What Is the Chat App?

The Chat app is a web application that serves an Amplifier session through your browser. When you start it, a local server launches, opens a WebSocket connection to the kernel, and renders a chat interface where you can type prompts and see streamed responses.

Think of it as a visual skin over the same engine:

+-----------------------------+
|  Browser (React frontend)   |
|  - Chat input               |
|  - Conversation view        |
|  - Session sidebar          |
+-------------+---------------+
              | WebSocket
+-------------v---------------+
|  Chat Server (Python)       |
|  - WebSocket handler        |
|  - Event stream relay       |
+-------------+---------------+
              |
+-------------v---------------+
|  amplifier-foundation       |
+-------------+---------------+
              |
+-------------v---------------+
|  amplifier-core (kernel)    |
+-----------------------------+

The browser never talks to the kernel directly. The Chat server acts as a bridge — receiving prompts over WebSocket, forwarding them to the foundation, and relaying kernel events back to the frontend as they arrive.

Getting Started

Installation

$ pip install amplifier-app-chat

This installs the Chat server and its frontend assets. It expects amplifier-foundation and amplifier-core to already be installed — if you have the CLI working, you have everything you need.

Running

$ amplifier-chat
Starting Amplifier Chat on http://localhost:8420

Open http://localhost:8420 in your browser. You'll see a clean chat interface with a text input at the bottom and a conversation area above it. Start typing — it works just like the CLI, but visual.
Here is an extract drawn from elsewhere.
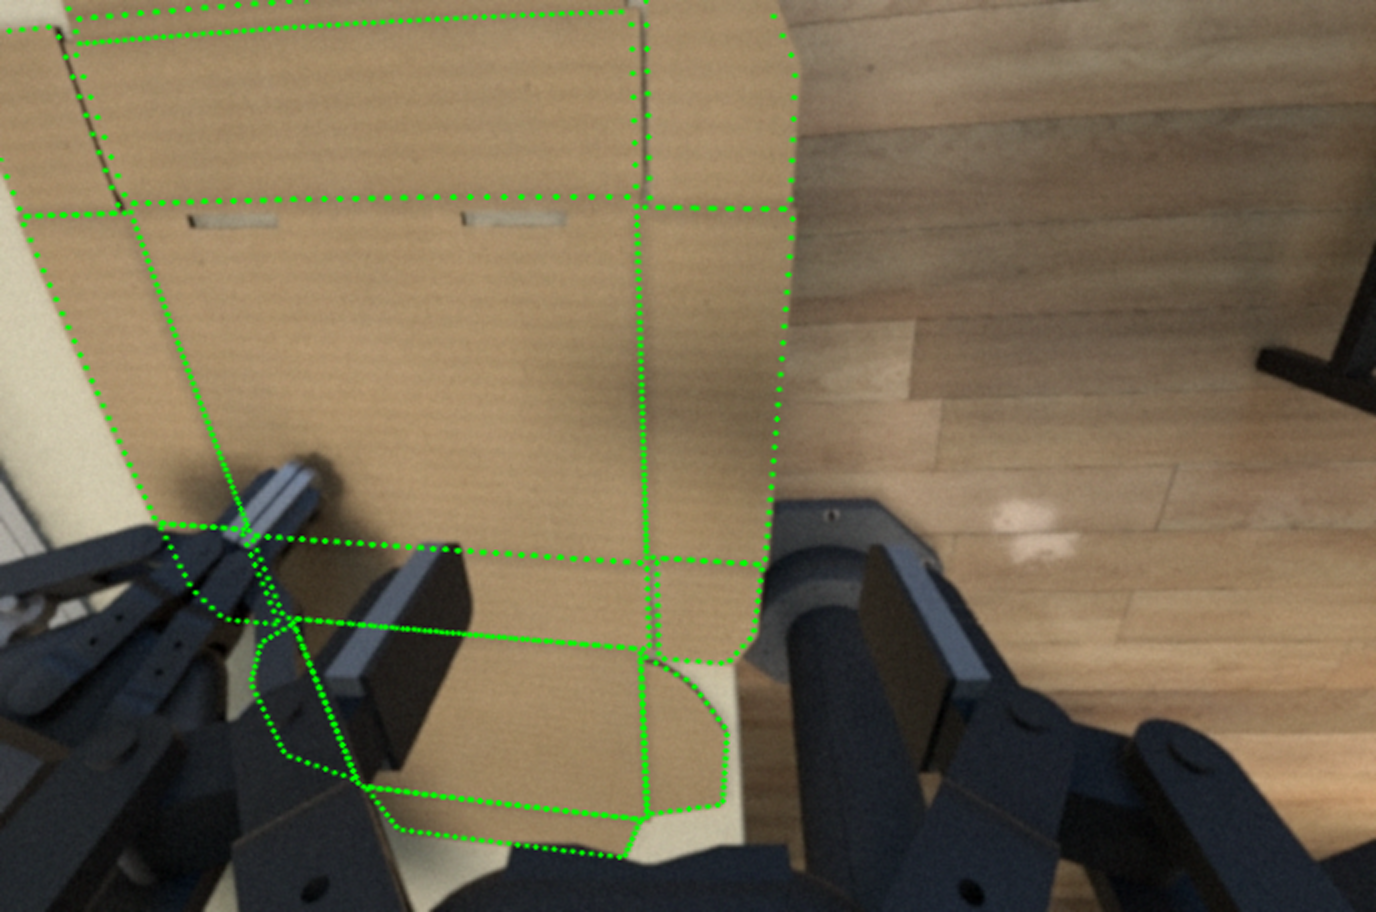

You can also specify a port and host:

$ amplifier-chat --port 9000 --host 0.0.0.0

Binding to 0.0.0.0 makes the Chat app accessible from other machines on your network — useful for team demos or pair programming.

Real-Time Streaming

One of the Chat app's strongest features is how it handles streaming. When you send a prompt, the response doesn't arrive all at once — it streams token by token, just like the CLI. But in the browser, this streaming is rendered as live-updating markdown.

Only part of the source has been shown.